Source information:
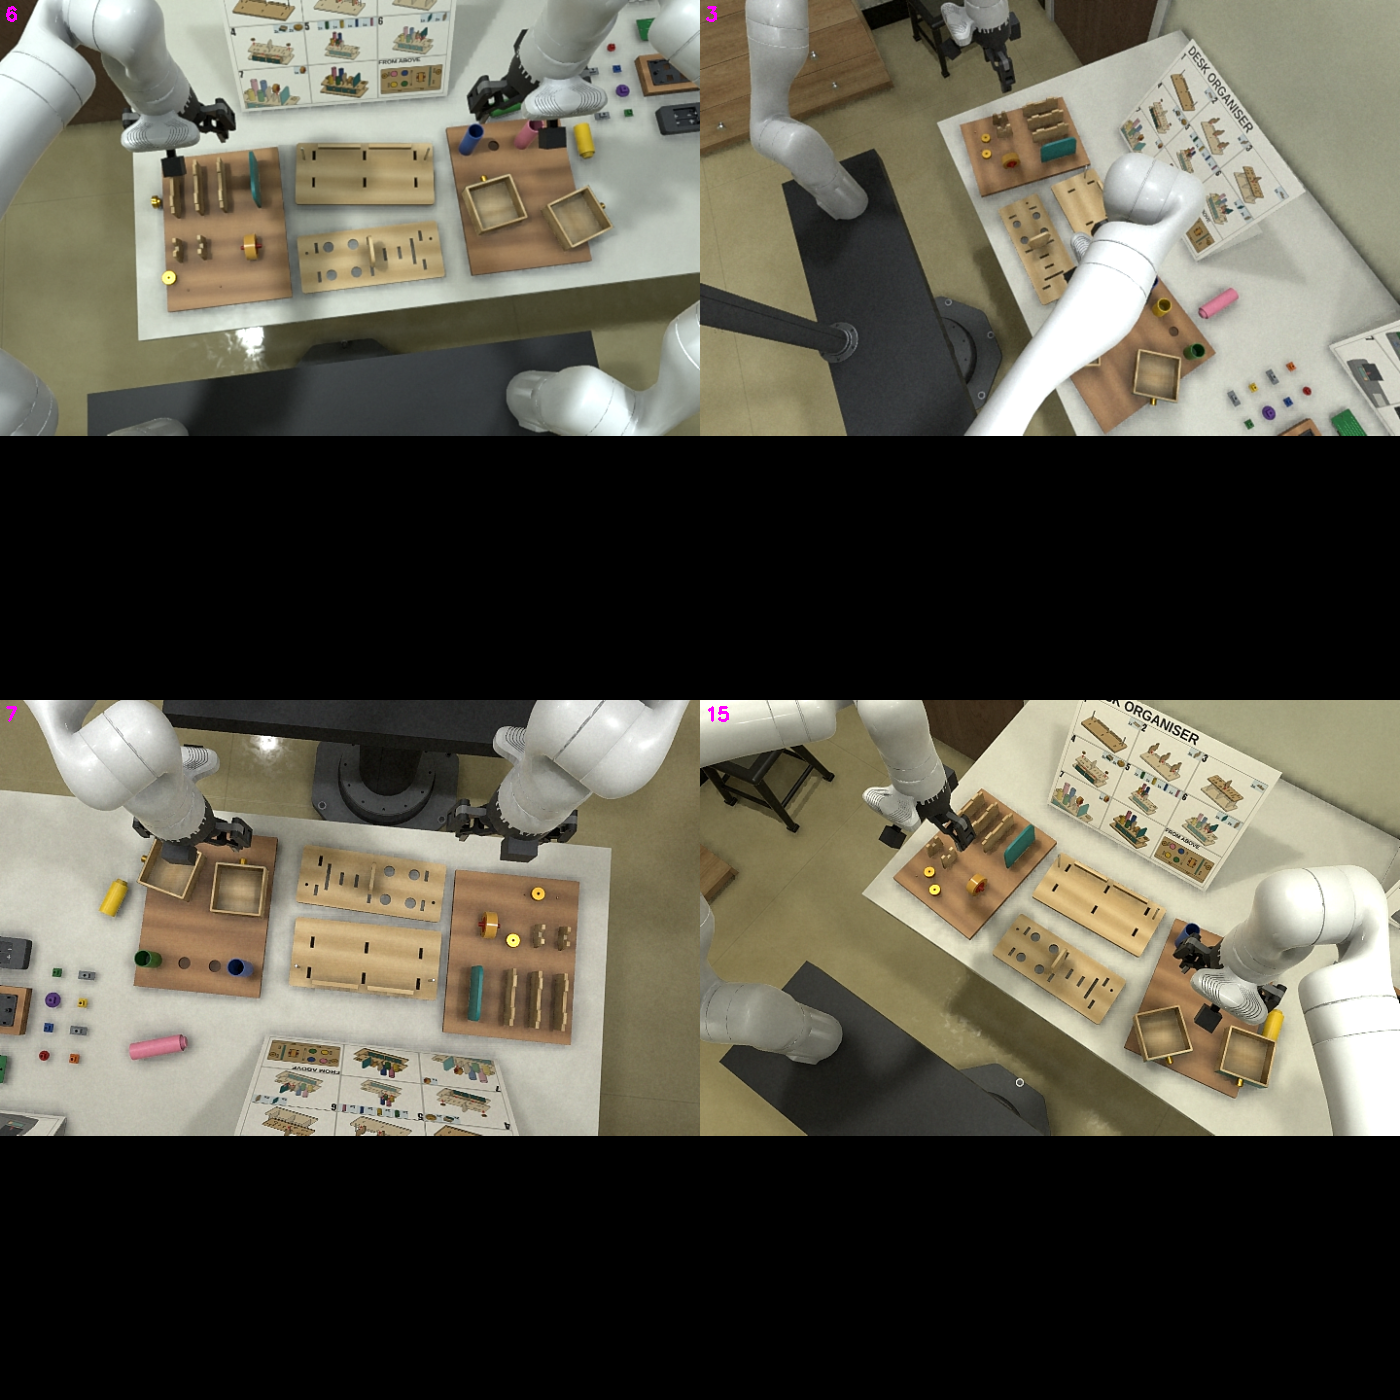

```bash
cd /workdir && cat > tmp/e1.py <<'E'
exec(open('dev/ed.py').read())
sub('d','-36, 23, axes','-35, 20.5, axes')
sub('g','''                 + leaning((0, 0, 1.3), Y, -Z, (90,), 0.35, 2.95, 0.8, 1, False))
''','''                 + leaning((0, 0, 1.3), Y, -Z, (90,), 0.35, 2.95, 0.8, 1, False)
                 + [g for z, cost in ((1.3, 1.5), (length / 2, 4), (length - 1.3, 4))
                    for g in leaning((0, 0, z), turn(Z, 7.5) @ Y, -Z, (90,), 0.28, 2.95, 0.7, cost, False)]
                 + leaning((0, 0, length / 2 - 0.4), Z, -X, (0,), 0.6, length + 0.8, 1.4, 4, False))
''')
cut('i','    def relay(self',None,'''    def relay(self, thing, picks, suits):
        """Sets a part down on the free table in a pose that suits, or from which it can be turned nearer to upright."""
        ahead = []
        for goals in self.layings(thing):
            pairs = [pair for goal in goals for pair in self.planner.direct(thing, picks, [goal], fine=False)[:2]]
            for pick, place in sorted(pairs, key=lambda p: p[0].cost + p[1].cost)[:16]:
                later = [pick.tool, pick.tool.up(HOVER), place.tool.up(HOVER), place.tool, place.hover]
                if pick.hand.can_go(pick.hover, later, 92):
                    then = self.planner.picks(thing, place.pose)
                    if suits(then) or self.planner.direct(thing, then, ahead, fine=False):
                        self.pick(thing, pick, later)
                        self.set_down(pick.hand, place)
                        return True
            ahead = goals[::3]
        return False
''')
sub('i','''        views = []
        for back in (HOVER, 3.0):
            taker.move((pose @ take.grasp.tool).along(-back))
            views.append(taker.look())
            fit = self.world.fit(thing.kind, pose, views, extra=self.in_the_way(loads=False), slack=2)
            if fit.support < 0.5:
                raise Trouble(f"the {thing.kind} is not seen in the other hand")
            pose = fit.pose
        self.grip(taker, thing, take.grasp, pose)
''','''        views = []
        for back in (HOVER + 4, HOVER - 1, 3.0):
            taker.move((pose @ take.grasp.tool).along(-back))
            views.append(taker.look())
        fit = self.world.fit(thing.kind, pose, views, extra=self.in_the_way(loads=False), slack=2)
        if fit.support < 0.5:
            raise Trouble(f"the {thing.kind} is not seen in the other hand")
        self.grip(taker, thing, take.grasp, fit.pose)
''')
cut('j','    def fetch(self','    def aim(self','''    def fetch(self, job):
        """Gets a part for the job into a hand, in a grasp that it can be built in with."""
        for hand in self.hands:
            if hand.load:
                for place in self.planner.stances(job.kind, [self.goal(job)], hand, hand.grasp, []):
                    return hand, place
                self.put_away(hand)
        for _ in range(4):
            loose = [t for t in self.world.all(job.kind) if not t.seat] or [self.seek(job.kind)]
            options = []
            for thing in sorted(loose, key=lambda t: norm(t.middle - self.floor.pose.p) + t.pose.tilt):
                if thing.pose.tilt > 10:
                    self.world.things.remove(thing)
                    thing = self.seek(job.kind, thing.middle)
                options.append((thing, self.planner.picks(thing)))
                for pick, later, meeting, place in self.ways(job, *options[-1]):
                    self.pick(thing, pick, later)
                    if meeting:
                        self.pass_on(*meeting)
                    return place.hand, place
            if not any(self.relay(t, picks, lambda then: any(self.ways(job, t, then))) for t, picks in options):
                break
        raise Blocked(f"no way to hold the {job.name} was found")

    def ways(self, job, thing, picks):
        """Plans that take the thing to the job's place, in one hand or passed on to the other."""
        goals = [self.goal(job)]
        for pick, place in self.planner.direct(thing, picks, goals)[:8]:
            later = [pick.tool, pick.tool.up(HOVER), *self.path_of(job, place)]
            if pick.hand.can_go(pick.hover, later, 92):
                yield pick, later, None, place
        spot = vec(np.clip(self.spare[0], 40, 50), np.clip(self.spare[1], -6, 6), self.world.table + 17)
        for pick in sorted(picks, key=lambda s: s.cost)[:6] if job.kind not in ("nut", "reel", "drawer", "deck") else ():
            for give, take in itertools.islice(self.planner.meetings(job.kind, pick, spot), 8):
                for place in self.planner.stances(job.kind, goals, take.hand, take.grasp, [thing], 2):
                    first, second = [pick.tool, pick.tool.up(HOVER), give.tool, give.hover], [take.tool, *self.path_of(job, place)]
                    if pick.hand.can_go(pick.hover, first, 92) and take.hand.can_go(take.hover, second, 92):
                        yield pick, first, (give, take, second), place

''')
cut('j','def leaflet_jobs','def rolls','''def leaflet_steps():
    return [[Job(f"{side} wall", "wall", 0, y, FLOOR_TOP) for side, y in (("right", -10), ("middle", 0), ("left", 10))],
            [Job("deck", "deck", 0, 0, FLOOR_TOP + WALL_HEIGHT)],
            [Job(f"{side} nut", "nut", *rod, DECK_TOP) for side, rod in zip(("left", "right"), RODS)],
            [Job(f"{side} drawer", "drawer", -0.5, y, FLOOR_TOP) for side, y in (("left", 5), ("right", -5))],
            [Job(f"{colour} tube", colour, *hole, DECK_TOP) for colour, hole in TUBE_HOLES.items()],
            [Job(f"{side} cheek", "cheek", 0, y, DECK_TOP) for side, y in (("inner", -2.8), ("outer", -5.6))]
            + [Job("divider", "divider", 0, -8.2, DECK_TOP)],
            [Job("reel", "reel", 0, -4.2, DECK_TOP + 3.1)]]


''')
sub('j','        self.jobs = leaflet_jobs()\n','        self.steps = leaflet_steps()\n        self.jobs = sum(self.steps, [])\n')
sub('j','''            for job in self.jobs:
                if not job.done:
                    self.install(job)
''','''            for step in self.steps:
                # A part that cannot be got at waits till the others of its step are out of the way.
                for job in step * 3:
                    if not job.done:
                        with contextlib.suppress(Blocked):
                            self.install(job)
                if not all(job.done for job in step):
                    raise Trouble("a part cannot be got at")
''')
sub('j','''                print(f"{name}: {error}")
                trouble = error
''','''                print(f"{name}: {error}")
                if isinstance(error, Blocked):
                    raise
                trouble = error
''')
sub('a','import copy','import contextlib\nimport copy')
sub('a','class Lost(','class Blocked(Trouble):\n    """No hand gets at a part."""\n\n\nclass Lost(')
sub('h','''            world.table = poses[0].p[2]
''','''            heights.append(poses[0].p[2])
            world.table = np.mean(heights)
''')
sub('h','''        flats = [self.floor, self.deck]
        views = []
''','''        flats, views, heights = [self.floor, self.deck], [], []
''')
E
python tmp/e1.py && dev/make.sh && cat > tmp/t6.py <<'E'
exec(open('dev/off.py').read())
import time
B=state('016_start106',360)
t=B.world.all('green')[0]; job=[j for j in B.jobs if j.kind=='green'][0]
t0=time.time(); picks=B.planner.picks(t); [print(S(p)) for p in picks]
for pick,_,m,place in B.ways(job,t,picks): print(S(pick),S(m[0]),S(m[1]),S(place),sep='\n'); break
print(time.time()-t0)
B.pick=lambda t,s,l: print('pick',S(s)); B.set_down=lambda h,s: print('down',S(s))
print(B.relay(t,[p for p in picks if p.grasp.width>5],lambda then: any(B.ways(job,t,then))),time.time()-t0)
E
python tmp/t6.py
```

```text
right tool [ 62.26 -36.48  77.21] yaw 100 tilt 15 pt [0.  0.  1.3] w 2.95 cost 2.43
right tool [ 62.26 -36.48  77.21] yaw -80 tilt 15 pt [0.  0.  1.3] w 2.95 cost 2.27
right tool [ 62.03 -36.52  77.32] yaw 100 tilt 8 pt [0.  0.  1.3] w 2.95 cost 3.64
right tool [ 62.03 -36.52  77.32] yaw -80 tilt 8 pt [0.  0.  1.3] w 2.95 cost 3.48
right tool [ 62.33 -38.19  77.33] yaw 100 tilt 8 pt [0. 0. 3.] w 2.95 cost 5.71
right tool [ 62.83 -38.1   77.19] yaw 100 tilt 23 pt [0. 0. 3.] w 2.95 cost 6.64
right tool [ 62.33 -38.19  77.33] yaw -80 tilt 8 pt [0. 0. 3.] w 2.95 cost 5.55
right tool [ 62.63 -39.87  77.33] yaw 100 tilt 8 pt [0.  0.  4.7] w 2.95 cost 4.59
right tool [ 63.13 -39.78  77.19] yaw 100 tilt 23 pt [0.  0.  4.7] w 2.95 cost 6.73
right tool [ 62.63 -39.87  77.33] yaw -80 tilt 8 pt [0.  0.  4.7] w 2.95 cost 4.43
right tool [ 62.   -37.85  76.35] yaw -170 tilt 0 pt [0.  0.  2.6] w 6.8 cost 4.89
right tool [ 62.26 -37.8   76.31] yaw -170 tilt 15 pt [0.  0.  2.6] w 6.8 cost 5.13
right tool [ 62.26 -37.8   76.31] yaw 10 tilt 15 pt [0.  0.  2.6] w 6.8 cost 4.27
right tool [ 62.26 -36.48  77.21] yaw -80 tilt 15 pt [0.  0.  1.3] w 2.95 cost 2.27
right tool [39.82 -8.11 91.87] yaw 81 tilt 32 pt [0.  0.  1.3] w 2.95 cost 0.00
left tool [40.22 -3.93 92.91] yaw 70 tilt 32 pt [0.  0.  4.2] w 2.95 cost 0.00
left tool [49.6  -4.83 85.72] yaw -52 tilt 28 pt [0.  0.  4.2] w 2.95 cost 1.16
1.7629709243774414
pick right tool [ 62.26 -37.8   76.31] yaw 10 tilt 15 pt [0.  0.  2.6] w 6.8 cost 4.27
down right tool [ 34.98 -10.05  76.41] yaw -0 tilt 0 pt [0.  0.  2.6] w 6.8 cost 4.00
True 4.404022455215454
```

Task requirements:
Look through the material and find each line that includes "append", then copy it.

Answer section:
            views.append(taker.look())
            views.append(taker.look())
                options.append((thing, self.planner.picks(thing)))
''','''            heights.append(poses[0].p[2])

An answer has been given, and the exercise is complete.